Legislation/25/dp1st/mark2nd

By HOWARD FINE

Staff Reporter

Virtually everyone in Democrat-dominated Sacramento expects a major overhaul in the way managed care plans are regulated. The only questions are, just how many screws will be tightened and how much it will cost the industry and consumers.

So far, half of the 130 health care bills introduced to date have passed their first committee; almost none have been rejected.

In fact, the pressure for reform is so great that the lobby for health maintenance organizations last month put forward its own set of reforms in an effort to exert damage control over the changes that occur.

But until Gov. Gray Davis shows his hand, few legislators are willing to predict exactly what measures will pass.

"People are waiting for Gov. Davis to take the lead on HMO oversight," said Assemblyman Martin Gallegos, D-City of Industry. "Some bills won't need to move forward if a new, stronger regulator comes in who is willing to exert more enforcement authority."

Gallegos said he has heard from officials in the Davis administration that the governor will announce his HMO reform package in the next few weeks.
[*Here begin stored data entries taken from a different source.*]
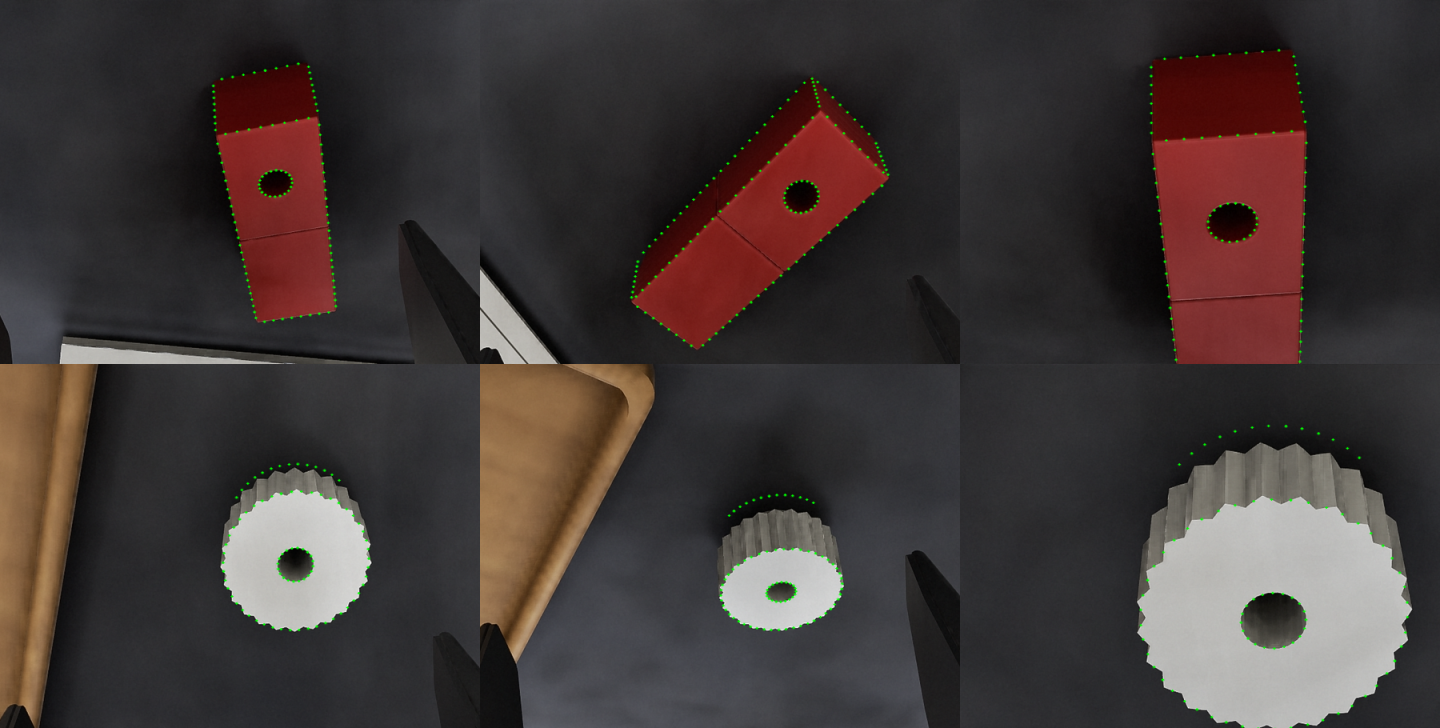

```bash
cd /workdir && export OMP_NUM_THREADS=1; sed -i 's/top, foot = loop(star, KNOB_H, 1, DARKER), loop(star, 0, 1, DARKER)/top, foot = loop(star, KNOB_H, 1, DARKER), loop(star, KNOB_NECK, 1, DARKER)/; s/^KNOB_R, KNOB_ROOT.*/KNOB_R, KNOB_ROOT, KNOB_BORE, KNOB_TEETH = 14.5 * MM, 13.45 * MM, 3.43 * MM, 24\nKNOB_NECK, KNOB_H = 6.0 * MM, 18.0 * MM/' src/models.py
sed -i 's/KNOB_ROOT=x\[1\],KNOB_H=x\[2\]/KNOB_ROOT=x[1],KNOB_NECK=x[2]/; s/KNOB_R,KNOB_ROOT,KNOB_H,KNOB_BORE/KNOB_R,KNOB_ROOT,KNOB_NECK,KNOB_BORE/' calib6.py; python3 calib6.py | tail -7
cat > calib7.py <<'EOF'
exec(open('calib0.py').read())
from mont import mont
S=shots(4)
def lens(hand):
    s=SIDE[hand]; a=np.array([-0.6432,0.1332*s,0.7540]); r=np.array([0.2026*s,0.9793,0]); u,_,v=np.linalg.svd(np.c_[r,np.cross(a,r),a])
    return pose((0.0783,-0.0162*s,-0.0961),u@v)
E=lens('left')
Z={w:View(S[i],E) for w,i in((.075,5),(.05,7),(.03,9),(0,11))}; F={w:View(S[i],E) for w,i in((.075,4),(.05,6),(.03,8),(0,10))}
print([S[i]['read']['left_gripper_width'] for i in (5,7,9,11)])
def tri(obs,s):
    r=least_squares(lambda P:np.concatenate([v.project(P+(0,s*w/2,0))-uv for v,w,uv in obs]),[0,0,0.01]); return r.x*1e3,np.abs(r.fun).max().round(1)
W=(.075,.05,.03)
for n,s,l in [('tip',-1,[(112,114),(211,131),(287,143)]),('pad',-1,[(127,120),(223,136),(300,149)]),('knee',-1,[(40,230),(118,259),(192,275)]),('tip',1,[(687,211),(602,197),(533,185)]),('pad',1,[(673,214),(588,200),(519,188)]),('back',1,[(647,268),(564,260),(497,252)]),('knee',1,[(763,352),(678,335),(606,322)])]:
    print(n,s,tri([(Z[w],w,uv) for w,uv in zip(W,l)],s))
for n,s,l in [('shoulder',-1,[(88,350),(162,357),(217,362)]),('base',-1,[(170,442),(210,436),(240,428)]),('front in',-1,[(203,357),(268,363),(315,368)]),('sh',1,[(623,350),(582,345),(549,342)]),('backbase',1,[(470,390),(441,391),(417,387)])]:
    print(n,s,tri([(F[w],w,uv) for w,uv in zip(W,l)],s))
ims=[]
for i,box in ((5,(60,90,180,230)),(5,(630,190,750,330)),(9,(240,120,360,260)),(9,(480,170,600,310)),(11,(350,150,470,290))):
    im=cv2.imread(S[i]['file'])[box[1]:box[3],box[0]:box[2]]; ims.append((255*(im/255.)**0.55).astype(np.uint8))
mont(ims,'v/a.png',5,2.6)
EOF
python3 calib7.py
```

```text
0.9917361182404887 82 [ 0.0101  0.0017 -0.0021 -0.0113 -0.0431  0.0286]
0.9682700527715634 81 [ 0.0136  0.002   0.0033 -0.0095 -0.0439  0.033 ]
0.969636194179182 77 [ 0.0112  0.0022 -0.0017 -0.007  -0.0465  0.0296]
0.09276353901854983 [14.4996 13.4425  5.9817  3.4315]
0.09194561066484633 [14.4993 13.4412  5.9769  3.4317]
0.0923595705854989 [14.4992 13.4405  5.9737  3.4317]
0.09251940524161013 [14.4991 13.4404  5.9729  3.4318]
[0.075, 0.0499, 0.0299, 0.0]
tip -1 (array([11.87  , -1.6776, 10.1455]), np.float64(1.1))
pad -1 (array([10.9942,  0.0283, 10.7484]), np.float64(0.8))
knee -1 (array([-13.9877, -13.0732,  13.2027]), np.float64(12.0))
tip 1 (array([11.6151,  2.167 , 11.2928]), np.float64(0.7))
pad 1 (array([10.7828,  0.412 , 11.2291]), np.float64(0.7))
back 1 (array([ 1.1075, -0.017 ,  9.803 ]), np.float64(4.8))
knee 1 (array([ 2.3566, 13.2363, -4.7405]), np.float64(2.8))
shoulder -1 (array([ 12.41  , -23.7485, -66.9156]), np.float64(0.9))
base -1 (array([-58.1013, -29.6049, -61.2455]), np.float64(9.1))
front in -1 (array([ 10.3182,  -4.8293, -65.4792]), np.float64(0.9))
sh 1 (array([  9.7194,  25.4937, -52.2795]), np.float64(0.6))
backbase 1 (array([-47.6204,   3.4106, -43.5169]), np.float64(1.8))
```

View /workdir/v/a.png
Davis himself was not available for comment.

The biggest battle looms over whether HMOs should be held liable in civil court for decisions they make about covering certain medical treatments. Two major bills deal with this issue: SB 21, sponsored by state Sen. Liz Figueroa, D-Fremont, and AB 55 by Assemblywoman Carole Migden, D-San Francisco.

Consumer advocates and trial lawyers are pushing to ensure that patients have legal recourse when they are denied treatment or believe treatment mistakes are made. They cite a Texas law enacted in 1997 that makes HMOs liable and say it has resulted in few court cases.

"The biggest problem is that consumers do not have the leverage they need to get the care that's medically necessary for them," said Jamie Court, executive director of Consumers for Quality Care. "That leverage cannot come from just another bureaucratic review system; it must be coupled with ultimate accountability in court."

But legal liability is fiercely opposed by members of the HMO lobby, who say allowing patients to sue will drive up coverage costs and perhaps result in employers deciding not to offer health care coverage.

"Liability is very expensive and unnecessary," said Walter Zelman, president and chief executive of the California Association of Health Plans. "That's why the industry endorses an external review process, where if an individual is denied something by their HMO, they should have the right to have an independent panel of physicians review it."

Partly out of fear that it will be forced to accept liability, the HMO industry has introduced compromise proposals favoring an external review procedure, guaranteed access to second opinions, and a statutory guarantee that only physicians and medical professionals not HMO administrators can deny care.

But critics have dismissed these reforms as largely window dressing from an industry trying to pre-empt even tougher regulation.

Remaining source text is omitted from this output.